Я велел увести Аарона в тюремный замок и предложил доктору осмотреть руку Ичалова. Доктор заключил, что сухие жилы двух пальцев были повреждены порезом очень острого ножа.
Я предъявил тогда Ичалову письмо, представленное портнихой Мазуриной. Он отозвался, что в первый раз его видит.
Затем я велел ввести Фишера. Он при Ичалове вновь рассмотрел пиджак, штаны, жилетку и повторил, что все эти вещи сшиты в его магазине по заказу Ичалова для него самого.
— Я постановляю, — сказал я, подавая Ичалову протокол для подписи, — заключить вас под стражу согласно статьям 119 и 421 Устава уголовного судопроизводства и пункта 4-го статьи 1453 Уложения о наказаниях.
Секретарь в это время доложил, что несколько лиц ожидают меня в приемной. Опасаясь, как бы не произошло какой-либо сцены, я сам проводил арестанта до выхода. Ичалов не сопротивлялся. В приемной мне бросились в глаза старик Ичалов, Руслановы и Бобровы. Проходя мимо Анны Дмитриевны Бобровой, Ичалов окинул ее каким-то насмешливым взглядом. Она глядела на него с выражением любви и сострадания; щеки ее пылали, она была взволнована. «Положительно, они влюблены друг в друга!» — подумал я. Возвращаясь в кабинет, я пропустил впереди себя Русланова.
— Так вот, кто негодяй, убивший мою дочь! Кто бы мог подумать! Верните его, если можно, я желал бы с ним поговорить.
— Завтра я удовлетворю ваше желание. Сегодня не могу.
Русланов, просмотрев протоколы, ушел через приемную. Там сидел отец Ичалова, но они не поклонились друг другу. Я остался вдвоем с прокурором.

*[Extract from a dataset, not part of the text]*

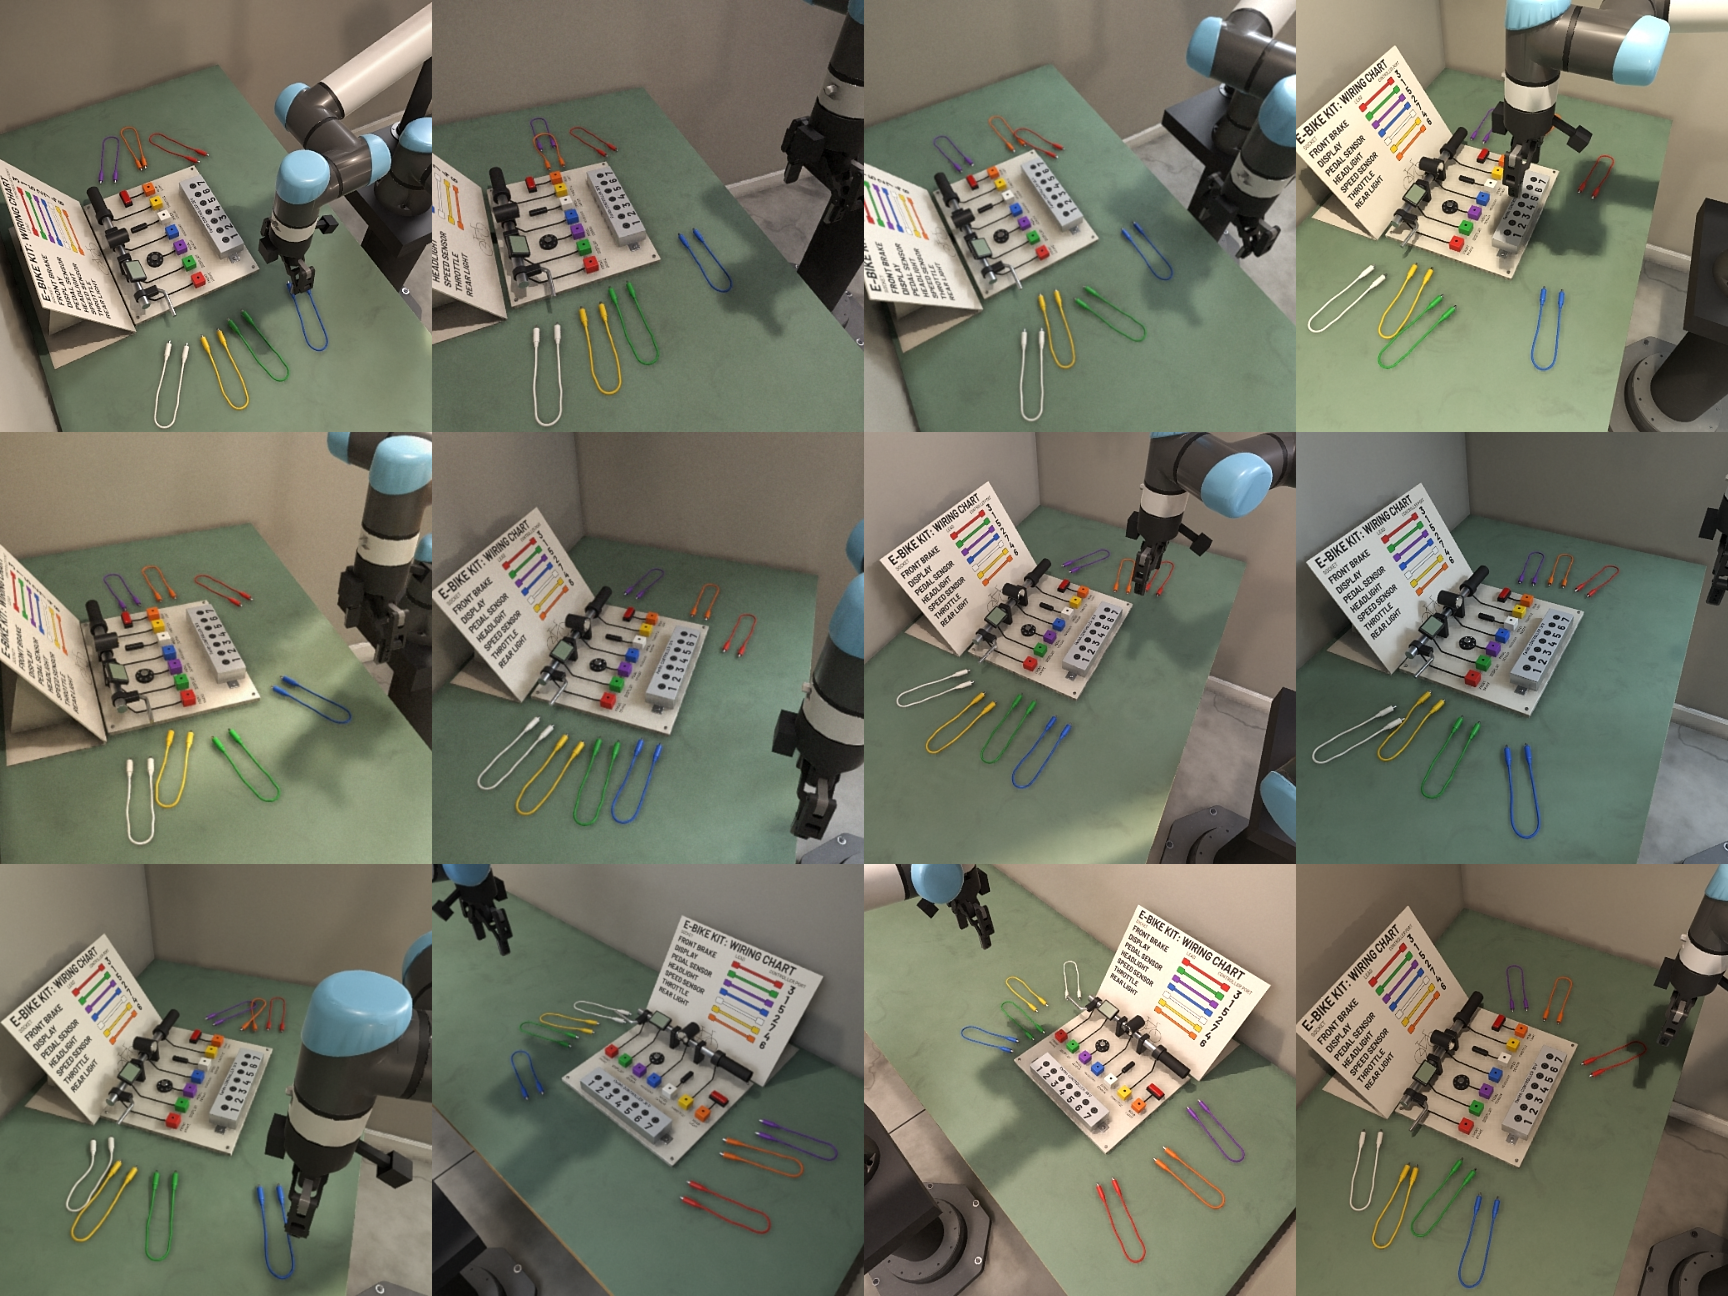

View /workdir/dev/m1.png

— Знаете, — сказал мне прокурор, — хотя Аарон и узнал его, хотя против него существует так много улик первостепенной важности, но я все-таки не решусь утверждать, что он убийца, — до того неподдельно он хладнокровен! Он отвергает даже поездку свою в Москву, которая удостоверяется такими неопровержимыми свидетельствами. Тут можно потерять голову; сколько испорченности надо предположить в человеке, по-видимому, таком честном и добропорядочном!
Когда прокурор вышел, я пригласил старика Ичалова. Он был взволнован, но не давал воли словам. Очень сдержанно он попросил у меня объяснений. Прежде всего мне нужно было его допросить, и я обратился к нему со словами:
— Статья 705 Устава уголовного судопроизводства предоставляет отцу обвиняемого право устранить себя от свидетельства. Желаете ли вы воспользоваться этим правом в настоящем случае?
— Да, я должен им воспользоваться; неосторожное, необдуманное слово могло бы погубить моего сына. Я не желаю давать показания по существу дела. Но как отец я могу только свидетельствовать о добрых, несравненных качествах моего сына.
— В силу той же статьи, отказываясь от ответов на вопросы, клонящиеся к обвинению, вы лишаетесь права свидетельствовать о всем том, что может служить к оправданию.
— Так я лучше ничего не буду говорить. Расскажите мне подробности этого невероятного дела.
Я ему рассказал.
— Это непостижимо! Он действительно был у меня в деревне, но всего лишь одну последнюю неделю, а до того времени он говорил, что был с Афанасьевым на охоте. Преступление очевидно, но что же привело его к этому проступку? Боже мой! Боже мой!
Я старался его успокоить, но слова мои не производили никакого действия: в страшном отчаянии, совершенно растерянный и расстроенный, старик Ичалов вышел из моего кабинета.
После его ухода я отправился в клуб, где нашел почти все наше общество. Боброва была там же и танцевала очень весело. Увидав меня, она обратилась ко мне:
— Правда ли это, что Ичалов оказывается будто бы убийцей Елены Руслановой? Какой вздор! Можно ли выдумать такую небылицу!